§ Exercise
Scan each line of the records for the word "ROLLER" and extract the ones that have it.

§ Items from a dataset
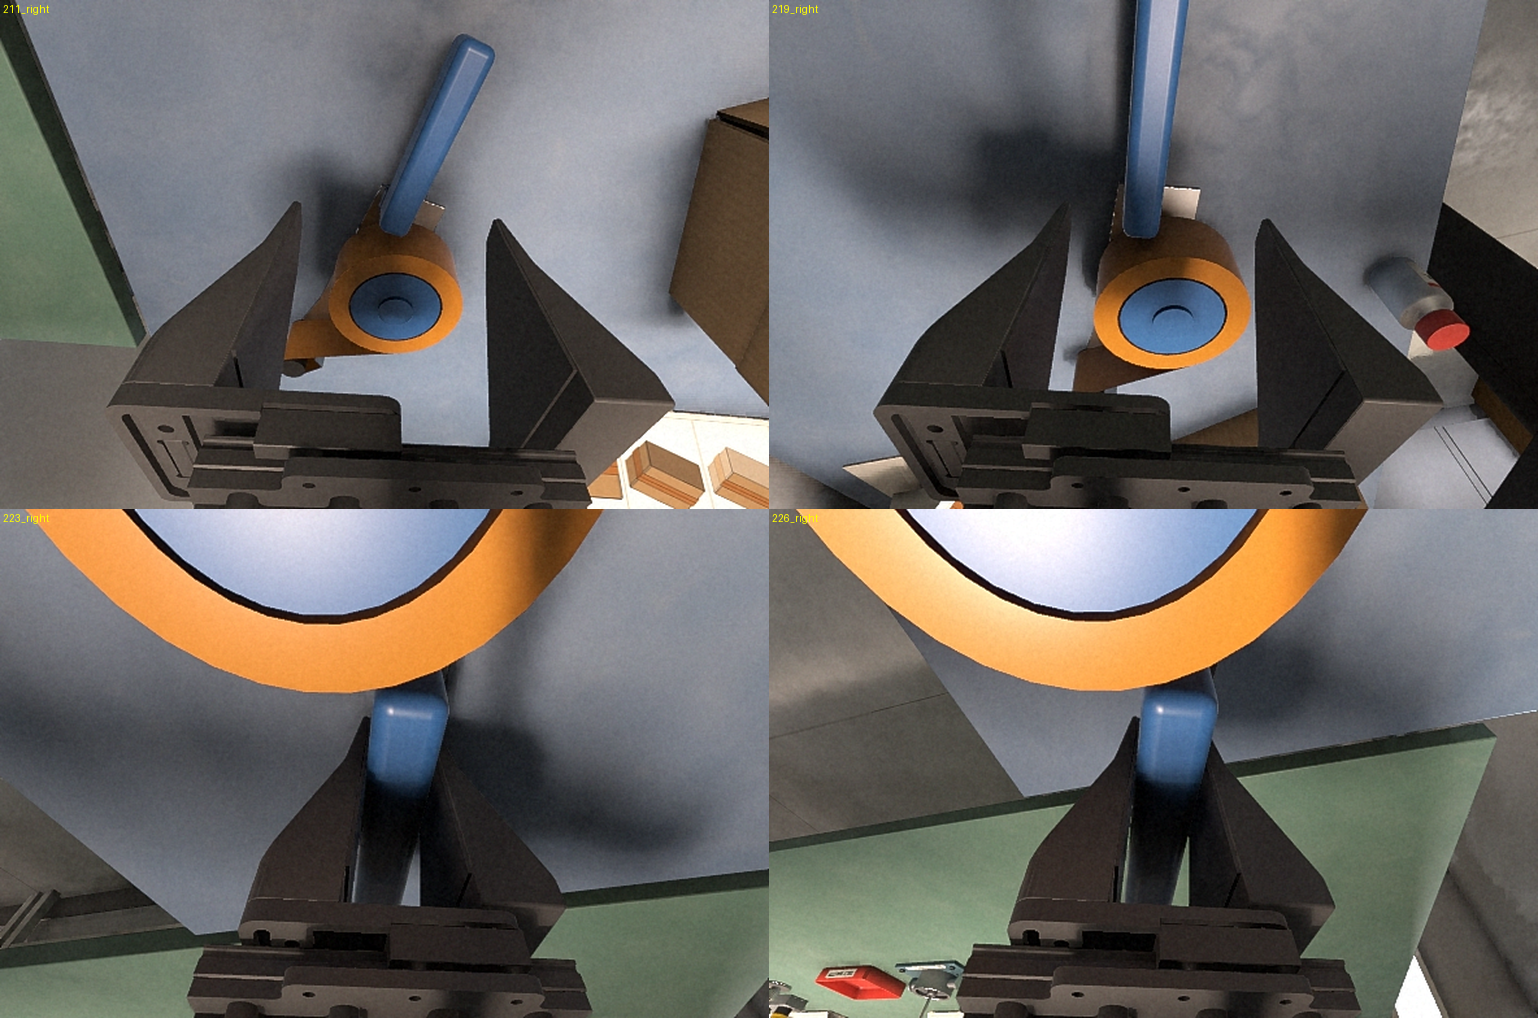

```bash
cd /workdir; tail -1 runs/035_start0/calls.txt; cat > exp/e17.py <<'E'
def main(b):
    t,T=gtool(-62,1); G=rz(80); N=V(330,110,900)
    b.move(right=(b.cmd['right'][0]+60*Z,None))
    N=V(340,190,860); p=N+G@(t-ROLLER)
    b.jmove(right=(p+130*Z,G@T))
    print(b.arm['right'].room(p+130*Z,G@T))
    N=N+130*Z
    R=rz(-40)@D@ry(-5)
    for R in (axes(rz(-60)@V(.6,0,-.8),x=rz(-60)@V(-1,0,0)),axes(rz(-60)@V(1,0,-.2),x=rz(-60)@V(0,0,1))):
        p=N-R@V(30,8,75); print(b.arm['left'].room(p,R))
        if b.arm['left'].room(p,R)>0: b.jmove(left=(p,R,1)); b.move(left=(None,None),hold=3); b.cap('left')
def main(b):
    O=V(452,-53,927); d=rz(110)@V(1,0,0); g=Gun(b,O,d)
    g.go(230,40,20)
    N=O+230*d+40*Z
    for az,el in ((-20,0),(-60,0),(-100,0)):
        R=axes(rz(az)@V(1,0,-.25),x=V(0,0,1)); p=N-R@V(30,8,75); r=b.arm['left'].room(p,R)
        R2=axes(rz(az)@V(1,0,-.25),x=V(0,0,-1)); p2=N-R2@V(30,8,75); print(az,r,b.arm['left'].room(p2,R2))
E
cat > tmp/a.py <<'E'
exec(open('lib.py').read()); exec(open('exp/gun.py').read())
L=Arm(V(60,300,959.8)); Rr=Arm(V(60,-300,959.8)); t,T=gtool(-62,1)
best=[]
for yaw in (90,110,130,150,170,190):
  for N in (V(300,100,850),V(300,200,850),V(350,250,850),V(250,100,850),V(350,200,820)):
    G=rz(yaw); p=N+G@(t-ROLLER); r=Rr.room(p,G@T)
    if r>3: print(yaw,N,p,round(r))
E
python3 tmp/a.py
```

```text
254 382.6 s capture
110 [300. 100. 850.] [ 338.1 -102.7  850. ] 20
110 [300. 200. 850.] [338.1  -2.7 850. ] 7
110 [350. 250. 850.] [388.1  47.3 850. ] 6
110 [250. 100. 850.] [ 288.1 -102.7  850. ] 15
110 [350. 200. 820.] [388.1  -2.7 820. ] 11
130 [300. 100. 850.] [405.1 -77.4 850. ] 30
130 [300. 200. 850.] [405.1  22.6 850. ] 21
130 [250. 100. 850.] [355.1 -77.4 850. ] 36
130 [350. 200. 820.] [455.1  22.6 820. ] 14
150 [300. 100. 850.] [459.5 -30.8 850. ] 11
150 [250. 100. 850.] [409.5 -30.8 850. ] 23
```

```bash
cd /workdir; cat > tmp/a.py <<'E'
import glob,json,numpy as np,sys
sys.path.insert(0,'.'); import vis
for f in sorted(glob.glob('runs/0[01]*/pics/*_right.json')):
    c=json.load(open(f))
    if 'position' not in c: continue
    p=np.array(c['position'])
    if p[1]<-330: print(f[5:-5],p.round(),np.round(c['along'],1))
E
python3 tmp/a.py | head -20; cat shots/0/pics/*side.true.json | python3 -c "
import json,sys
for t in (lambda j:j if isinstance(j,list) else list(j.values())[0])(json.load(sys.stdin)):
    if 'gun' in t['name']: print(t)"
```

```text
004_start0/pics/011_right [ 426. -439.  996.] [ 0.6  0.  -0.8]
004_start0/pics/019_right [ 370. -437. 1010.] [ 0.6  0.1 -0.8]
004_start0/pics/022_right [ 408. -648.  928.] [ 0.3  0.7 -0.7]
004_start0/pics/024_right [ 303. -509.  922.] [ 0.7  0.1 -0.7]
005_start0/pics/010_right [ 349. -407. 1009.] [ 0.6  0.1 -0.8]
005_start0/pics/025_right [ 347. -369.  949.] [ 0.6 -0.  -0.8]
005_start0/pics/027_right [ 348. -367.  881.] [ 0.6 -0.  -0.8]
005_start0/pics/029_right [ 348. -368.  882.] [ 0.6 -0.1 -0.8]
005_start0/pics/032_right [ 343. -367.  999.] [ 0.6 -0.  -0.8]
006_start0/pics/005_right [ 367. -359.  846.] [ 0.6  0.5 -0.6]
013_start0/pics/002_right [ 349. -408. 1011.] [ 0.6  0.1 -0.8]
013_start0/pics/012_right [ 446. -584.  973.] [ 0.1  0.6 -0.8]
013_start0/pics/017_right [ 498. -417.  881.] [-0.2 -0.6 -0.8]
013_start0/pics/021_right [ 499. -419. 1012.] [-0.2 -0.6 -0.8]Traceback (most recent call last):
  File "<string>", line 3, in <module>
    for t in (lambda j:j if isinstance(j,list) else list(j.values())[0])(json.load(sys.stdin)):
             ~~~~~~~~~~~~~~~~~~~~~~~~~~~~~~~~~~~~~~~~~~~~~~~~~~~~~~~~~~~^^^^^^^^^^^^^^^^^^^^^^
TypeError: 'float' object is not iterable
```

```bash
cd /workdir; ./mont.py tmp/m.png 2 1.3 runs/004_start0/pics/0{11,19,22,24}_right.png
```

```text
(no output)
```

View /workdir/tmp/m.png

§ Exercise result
    N=V(340,190,860); p=N+G@(t-ROLLER)
    G=rz(yaw); p=N+G@(t-ROLLER); r=Rr.room(p,G@T)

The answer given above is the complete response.